The remaining three deployments were more routine in nature, consisting only of training missions and port visits. Between her third and fourth deployments to the Sixth Fleet, she earned the Armed Forces Expeditionary Medal in November and December 1961 when she cruised Cuban waters as a part of another contingency force established in response to a wave of what the United States considered to be terrorist actions by the Cuban government following the abortive April 1961 Bay of Pigs Invasion of Cuba. Otherwise, the periods between deployments consisted entirely of routine Second Fleet operations, primarily amphibious training missions at the previously named locations.

Waldo County returned to Little Creek from her fifth and last Mediterranean cruise on 17 November 1964. At that point, she began a new phase of her career. No longer did she deploy to the Sixth Fleet. For the remaining six years of her active career, she confined her operations to the East Coast of the United States and the West Indies. The ubiquitous amphibious exercises predominated, but, on two occasions, she did perform special missions. In May and June 1965, she again earned the Armed Forces Expeditionary Medal when she joined another contingency force in the West Indies during a period of extreme internal unrest in the Dominican Republic quelled by the intervention of forces of the Organization of American States. In 1966, she qualified for that award again by returning to the Dominican Republic once more.

From that time on, Waldo County broke her routine of U.S. East Coast – West Indies operations only one time. In January 1970, she steamed to the Panama Canal and transited it for a brief series of landing exercises on the Pacific Ocean side of the Panamanian Isthmus.
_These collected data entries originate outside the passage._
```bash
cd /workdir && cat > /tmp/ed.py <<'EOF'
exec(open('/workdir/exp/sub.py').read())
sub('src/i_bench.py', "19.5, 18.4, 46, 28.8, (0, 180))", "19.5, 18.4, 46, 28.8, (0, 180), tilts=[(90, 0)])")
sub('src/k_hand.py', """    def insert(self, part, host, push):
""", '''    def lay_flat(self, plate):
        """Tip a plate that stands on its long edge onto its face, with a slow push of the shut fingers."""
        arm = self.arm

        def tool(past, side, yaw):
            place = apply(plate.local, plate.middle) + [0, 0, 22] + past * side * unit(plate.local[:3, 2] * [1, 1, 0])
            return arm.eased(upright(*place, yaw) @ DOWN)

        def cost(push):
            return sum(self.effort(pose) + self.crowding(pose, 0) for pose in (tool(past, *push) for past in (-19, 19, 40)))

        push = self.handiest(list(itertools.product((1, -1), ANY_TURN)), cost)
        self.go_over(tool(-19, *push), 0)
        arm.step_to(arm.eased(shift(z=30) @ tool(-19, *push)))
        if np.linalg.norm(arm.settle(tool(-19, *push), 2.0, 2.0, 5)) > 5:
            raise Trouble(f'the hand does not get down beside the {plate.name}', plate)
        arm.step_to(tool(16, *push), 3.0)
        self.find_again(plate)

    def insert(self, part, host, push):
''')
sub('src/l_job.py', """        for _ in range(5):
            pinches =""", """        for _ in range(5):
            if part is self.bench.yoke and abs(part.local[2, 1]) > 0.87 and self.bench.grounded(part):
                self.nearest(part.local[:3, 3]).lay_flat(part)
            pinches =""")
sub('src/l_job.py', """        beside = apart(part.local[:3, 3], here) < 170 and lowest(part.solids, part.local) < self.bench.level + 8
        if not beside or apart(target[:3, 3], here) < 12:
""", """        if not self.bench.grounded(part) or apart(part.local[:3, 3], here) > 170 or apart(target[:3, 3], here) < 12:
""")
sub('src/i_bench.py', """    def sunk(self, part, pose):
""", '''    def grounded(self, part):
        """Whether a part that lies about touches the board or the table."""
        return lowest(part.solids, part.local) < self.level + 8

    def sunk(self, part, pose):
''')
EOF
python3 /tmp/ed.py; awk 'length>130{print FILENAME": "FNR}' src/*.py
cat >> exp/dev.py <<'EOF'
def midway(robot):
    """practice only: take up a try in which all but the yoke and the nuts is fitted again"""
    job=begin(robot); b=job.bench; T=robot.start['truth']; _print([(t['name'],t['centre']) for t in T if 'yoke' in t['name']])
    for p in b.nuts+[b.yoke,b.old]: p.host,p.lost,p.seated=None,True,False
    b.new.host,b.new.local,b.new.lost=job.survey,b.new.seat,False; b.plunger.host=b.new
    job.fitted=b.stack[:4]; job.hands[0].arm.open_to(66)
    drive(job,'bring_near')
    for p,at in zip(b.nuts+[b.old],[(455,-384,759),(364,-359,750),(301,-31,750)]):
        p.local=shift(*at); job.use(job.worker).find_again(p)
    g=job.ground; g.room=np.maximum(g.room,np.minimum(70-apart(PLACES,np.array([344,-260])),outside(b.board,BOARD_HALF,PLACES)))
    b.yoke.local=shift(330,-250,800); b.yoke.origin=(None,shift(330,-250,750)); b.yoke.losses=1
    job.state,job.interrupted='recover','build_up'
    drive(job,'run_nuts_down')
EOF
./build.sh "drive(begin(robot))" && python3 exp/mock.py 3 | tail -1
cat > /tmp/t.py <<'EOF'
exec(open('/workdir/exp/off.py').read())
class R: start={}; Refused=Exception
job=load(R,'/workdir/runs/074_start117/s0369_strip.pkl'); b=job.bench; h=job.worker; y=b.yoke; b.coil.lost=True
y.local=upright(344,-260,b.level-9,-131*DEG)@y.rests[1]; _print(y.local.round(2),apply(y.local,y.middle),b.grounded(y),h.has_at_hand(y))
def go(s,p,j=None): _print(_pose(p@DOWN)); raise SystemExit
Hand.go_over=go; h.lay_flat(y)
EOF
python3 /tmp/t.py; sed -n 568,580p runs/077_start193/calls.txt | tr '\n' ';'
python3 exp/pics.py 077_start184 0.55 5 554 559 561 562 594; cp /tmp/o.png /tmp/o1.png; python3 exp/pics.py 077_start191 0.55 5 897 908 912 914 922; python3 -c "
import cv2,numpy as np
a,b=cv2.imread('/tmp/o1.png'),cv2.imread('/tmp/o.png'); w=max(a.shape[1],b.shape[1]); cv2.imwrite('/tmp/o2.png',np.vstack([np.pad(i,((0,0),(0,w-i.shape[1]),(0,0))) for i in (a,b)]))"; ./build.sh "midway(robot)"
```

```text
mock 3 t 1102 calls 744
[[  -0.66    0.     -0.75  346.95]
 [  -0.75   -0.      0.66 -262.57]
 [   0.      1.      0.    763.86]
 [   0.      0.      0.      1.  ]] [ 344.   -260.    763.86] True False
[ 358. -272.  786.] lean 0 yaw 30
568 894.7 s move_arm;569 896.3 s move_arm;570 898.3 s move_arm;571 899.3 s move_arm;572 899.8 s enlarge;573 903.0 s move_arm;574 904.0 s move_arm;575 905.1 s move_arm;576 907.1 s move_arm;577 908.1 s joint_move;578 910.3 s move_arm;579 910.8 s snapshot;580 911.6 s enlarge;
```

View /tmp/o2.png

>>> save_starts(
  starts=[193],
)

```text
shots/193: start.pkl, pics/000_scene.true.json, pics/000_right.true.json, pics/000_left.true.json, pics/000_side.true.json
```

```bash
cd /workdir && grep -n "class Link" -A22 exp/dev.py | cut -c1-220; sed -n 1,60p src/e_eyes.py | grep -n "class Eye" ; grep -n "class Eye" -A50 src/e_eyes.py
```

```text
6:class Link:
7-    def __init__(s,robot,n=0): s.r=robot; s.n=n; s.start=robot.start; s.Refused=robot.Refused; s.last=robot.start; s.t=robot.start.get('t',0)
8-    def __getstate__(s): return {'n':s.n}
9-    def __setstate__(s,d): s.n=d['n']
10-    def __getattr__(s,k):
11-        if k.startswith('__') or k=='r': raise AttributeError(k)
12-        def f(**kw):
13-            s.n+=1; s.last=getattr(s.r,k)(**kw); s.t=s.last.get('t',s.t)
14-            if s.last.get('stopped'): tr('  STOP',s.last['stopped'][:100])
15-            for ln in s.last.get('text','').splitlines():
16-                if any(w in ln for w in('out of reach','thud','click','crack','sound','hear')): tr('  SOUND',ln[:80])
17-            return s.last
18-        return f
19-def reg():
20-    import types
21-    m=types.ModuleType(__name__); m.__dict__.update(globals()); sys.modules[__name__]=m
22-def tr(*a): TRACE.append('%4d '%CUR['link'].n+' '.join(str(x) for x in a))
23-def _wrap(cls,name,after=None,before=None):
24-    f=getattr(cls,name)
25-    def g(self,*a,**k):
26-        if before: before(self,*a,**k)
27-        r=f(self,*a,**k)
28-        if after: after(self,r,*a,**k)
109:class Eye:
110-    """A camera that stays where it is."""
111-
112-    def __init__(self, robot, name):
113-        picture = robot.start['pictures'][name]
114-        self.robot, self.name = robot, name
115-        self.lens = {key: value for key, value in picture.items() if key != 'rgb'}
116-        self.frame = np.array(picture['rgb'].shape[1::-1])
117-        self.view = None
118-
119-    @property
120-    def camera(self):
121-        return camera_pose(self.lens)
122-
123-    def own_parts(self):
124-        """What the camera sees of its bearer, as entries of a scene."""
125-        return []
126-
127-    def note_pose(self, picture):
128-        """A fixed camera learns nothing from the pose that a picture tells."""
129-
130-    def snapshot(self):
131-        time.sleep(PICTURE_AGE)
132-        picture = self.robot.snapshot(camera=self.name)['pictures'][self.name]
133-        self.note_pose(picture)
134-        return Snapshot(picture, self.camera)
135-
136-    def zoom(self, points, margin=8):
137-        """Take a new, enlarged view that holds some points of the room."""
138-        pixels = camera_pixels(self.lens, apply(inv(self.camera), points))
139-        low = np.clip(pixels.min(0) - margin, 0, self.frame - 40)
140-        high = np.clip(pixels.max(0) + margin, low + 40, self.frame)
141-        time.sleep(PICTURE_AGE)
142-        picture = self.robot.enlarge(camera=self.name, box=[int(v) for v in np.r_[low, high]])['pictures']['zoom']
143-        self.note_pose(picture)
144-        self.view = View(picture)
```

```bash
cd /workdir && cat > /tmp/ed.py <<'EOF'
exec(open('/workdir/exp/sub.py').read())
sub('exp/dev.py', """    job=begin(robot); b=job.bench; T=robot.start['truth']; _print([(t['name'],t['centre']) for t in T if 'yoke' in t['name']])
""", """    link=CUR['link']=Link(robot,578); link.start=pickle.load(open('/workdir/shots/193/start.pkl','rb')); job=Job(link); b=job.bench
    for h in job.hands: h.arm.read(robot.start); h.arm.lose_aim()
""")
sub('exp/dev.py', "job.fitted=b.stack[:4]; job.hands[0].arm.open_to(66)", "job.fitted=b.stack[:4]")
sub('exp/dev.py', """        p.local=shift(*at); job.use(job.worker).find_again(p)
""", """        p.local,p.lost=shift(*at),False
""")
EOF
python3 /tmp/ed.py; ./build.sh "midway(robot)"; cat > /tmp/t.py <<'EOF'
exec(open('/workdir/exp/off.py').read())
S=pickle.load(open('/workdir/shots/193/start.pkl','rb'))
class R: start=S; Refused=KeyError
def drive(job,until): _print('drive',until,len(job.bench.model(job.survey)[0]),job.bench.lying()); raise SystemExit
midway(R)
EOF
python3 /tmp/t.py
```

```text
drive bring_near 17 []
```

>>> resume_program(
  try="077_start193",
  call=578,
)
She retransited the canal on 2 February 1970 and resumed operations in the West Indies. Normal operations occupied her time until September 1970, at which time she began preparations for inactivation.

==Decommissioning, reserve, and Military Sealift Command service 1970–1973==

Waldo County was decommissioned on 21 December 1970 and laid up in the Atlantic Reserve Fleet at Orange Texas. She remained there until May 1972, at which time she was reactivated for non-commissioned service as a cargo ship with a civil service crew with the Military Sealift Command (MSC) as the United States Naval Ship USNS Waldo County (T-LST-1163). She operated under MSC control for about 18 months before being sticken from the Navy List on 1 November 1973.

==Layup and transfer to Peru==

Waldo County name was stricken from the Navy List on 1 November 1973, and she was transferred to the Maritime Administration for layup in the National Defense Reserve Fleet at Suisun Bay at Benicia, California.

On 7 August 1984, Waldo County and three of her sister ships – USS Traverse County (LST-1160), USS Walworth County (LST-1164), and USS Washoe County (LST-1165) – were leased to Peru, and Waldo County was commissioned into service in the Peruvian Navy as BAP Pisco (DT-142) on 4 March 1985. Peru renewed the lease on all four ships in August 1989 and August 1994, and the United States sold all four outright to Peru on 26 April 1999 under the Security Assistance Program; all four were struck from the U.S. Naval Register on the day of the sale. She was decommissioned from the Peruvian Navy in 2012 and scrapped the same year.